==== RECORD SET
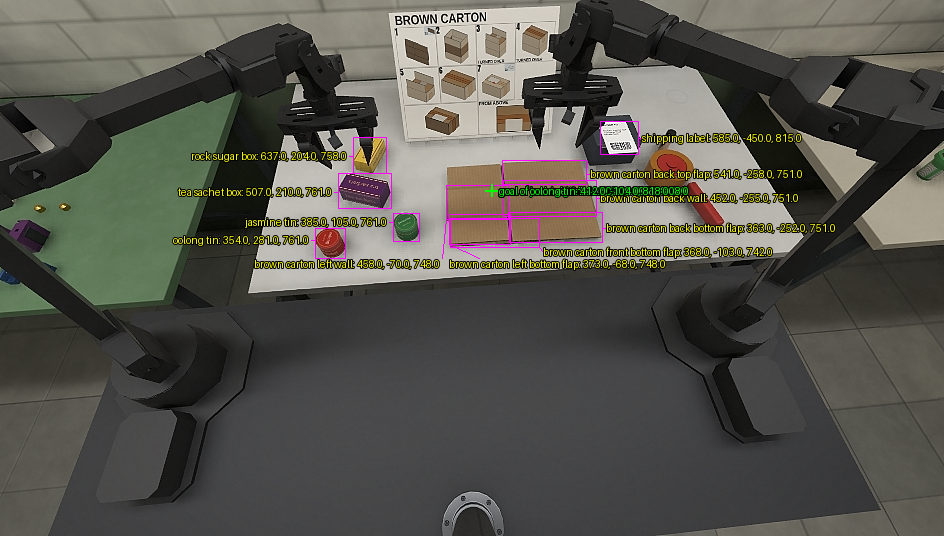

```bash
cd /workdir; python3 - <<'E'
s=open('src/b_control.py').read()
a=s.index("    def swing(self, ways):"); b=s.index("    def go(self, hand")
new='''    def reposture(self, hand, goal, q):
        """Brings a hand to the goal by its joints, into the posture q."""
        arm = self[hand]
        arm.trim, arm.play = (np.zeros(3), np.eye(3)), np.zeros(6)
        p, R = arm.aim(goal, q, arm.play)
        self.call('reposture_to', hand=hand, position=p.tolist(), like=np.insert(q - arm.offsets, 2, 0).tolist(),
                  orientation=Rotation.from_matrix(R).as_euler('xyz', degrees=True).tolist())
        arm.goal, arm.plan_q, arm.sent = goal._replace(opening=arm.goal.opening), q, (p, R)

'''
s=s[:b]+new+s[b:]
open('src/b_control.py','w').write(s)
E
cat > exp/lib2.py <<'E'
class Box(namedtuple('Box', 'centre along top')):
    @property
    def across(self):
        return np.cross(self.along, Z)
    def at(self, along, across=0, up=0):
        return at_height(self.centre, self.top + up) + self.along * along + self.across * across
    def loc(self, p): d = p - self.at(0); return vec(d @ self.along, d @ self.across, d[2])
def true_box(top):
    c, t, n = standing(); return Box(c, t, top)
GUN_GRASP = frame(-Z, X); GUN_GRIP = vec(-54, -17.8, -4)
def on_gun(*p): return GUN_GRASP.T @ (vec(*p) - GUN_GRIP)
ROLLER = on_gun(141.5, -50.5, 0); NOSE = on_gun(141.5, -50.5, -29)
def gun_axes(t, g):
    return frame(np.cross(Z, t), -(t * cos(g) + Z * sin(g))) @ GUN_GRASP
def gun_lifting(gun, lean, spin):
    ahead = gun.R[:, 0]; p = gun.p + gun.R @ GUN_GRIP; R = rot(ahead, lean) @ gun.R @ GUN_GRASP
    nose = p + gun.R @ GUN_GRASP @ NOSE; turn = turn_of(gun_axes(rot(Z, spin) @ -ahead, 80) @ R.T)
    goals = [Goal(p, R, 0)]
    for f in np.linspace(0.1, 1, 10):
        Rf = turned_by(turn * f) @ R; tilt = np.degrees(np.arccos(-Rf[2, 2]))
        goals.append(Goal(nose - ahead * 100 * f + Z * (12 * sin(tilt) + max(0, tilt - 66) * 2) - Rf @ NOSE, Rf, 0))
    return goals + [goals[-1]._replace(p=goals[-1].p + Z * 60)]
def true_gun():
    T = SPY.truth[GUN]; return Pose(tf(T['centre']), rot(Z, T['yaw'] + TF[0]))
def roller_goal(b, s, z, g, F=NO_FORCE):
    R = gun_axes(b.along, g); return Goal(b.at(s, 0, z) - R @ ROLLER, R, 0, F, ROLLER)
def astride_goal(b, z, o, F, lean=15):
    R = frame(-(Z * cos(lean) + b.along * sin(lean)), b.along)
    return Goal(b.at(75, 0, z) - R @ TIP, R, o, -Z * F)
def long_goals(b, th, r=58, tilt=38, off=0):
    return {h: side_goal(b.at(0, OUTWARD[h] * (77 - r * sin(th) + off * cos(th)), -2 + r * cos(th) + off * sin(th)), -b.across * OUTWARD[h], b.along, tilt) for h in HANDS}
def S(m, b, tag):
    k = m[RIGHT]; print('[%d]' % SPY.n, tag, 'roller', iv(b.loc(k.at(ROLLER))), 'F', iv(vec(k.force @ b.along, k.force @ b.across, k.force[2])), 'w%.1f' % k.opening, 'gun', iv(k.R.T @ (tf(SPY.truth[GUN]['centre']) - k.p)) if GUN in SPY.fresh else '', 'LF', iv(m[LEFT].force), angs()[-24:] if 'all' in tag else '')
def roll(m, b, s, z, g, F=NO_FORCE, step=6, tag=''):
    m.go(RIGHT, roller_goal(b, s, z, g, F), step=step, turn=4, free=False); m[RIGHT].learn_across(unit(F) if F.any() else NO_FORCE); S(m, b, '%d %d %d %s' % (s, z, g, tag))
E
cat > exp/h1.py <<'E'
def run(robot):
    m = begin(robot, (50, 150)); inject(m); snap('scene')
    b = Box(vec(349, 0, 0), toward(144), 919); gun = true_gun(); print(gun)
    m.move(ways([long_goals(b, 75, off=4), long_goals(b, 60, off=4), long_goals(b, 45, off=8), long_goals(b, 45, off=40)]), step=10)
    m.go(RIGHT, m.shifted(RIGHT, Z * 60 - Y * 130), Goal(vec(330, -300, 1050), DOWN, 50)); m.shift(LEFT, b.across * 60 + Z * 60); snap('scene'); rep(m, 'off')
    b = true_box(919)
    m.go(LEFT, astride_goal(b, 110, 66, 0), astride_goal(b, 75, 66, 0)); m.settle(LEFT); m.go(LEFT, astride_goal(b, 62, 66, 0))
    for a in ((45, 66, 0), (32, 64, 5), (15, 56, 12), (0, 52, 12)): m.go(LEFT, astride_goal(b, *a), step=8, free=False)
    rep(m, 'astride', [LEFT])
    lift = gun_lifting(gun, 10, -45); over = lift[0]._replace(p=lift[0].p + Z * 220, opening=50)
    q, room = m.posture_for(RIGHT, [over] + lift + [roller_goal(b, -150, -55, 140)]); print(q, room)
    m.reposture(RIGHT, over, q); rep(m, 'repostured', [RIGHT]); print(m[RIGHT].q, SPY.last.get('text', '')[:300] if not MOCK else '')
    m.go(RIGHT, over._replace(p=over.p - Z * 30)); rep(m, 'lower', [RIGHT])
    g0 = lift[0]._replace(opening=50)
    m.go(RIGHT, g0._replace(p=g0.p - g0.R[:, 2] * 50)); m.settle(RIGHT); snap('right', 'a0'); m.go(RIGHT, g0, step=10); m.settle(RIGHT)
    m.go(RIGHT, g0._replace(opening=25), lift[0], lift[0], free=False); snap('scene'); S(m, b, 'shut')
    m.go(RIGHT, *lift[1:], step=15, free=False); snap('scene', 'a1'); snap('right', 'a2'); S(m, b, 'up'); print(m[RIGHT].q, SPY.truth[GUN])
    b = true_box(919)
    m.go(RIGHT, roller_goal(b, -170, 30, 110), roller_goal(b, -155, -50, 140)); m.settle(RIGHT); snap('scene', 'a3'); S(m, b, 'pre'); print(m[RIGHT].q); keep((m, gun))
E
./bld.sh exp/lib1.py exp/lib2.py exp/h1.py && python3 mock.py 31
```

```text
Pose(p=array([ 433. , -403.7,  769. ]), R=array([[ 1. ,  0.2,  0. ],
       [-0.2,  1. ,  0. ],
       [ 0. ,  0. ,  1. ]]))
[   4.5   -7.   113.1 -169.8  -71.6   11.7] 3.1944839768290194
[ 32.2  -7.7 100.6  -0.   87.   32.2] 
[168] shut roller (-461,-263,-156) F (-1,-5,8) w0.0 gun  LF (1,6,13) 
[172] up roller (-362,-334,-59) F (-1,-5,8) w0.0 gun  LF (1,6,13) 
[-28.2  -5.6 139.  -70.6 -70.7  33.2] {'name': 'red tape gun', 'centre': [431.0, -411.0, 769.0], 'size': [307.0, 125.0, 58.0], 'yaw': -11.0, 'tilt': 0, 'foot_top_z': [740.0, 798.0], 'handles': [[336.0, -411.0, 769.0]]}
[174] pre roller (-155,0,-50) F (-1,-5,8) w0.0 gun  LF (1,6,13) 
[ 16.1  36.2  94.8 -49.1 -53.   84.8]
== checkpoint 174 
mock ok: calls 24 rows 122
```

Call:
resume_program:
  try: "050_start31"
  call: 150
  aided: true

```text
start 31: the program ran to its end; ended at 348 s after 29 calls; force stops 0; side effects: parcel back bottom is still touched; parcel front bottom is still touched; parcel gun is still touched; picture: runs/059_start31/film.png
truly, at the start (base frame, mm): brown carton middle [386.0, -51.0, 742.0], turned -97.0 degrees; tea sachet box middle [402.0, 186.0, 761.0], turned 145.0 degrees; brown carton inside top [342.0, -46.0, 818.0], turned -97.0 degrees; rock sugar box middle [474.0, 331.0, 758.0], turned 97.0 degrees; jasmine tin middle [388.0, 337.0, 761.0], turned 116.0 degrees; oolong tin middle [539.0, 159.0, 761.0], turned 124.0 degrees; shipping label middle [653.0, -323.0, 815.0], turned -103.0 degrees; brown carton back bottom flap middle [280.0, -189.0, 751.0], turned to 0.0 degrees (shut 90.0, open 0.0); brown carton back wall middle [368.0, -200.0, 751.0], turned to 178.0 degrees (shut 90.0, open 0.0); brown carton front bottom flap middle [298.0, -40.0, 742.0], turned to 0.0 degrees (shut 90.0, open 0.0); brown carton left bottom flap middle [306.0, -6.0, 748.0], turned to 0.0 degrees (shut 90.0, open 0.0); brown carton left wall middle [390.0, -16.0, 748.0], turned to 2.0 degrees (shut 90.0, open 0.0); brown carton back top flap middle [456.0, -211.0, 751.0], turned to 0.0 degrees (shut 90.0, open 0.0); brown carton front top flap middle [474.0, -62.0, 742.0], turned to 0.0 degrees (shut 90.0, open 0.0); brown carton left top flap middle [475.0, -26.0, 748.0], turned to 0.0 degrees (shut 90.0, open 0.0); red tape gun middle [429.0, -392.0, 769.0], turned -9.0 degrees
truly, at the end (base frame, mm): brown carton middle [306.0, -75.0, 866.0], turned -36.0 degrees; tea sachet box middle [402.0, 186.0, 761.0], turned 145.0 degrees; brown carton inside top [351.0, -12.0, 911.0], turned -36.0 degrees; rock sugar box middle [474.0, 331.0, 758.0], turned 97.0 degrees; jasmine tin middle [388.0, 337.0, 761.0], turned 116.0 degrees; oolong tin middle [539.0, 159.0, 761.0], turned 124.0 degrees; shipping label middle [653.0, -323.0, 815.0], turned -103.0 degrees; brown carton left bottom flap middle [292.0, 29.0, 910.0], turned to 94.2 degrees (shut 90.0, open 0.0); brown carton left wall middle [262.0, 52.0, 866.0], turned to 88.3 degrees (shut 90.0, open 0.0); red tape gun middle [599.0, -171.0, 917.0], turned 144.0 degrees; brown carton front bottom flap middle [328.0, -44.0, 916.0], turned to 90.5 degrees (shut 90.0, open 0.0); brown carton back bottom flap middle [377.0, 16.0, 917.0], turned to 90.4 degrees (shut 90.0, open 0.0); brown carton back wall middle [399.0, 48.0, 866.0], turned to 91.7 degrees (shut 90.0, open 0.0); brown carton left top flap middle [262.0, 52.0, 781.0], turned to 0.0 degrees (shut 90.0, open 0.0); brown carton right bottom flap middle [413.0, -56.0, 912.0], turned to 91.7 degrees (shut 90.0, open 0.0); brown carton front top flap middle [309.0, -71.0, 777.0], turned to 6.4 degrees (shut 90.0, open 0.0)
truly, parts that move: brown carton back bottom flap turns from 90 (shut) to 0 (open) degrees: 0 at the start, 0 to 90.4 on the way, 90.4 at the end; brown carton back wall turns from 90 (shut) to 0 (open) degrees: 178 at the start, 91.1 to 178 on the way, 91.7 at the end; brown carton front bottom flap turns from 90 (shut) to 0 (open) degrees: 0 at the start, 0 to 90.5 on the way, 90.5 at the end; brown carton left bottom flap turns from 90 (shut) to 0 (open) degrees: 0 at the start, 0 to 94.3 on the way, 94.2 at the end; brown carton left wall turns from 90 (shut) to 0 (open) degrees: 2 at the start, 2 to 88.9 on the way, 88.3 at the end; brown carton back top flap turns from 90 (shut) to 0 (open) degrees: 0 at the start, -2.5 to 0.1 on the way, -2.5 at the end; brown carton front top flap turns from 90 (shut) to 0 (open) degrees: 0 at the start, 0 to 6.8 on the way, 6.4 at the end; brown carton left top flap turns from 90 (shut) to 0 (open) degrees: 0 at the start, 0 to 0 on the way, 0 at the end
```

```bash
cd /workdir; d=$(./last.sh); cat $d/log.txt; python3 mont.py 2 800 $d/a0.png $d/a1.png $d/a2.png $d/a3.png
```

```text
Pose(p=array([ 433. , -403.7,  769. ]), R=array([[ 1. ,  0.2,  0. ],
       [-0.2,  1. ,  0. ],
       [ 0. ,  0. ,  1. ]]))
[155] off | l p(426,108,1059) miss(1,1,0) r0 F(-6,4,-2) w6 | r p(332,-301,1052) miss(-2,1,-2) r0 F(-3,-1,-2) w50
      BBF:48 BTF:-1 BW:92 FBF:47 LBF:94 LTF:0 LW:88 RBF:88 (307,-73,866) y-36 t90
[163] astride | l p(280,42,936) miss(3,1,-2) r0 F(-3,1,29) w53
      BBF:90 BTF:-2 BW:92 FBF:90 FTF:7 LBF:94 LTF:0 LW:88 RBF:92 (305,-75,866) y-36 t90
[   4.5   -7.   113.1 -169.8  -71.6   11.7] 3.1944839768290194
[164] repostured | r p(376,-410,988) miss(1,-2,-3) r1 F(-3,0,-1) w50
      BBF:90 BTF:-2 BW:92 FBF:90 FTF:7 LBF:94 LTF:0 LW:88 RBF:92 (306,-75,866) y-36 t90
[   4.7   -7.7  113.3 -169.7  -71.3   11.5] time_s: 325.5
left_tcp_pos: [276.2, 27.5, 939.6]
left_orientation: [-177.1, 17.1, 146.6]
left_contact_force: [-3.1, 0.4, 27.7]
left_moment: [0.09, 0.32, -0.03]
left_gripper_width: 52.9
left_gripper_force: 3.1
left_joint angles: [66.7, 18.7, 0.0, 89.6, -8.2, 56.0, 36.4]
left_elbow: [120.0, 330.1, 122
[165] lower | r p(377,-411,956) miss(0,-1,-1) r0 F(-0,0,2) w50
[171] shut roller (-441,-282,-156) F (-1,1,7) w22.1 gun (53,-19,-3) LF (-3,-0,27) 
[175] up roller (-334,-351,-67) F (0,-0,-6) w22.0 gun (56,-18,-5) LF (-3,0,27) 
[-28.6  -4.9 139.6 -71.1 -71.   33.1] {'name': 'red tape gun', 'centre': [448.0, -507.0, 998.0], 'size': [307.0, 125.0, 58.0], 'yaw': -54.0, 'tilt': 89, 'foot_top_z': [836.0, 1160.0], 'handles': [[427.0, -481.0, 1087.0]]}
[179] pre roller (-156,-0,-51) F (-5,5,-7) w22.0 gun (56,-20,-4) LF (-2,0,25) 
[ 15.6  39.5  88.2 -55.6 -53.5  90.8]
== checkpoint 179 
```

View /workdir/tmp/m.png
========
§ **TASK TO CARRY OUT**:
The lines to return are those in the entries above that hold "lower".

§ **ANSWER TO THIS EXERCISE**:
    m.go(RIGHT, over._replace(p=over.p - Z * 30)); rep(m, 'lower', [RIGHT])
[165] lower | r p(377,-411,956) miss(0,-1,-1) r0 F(-0,0,2) w50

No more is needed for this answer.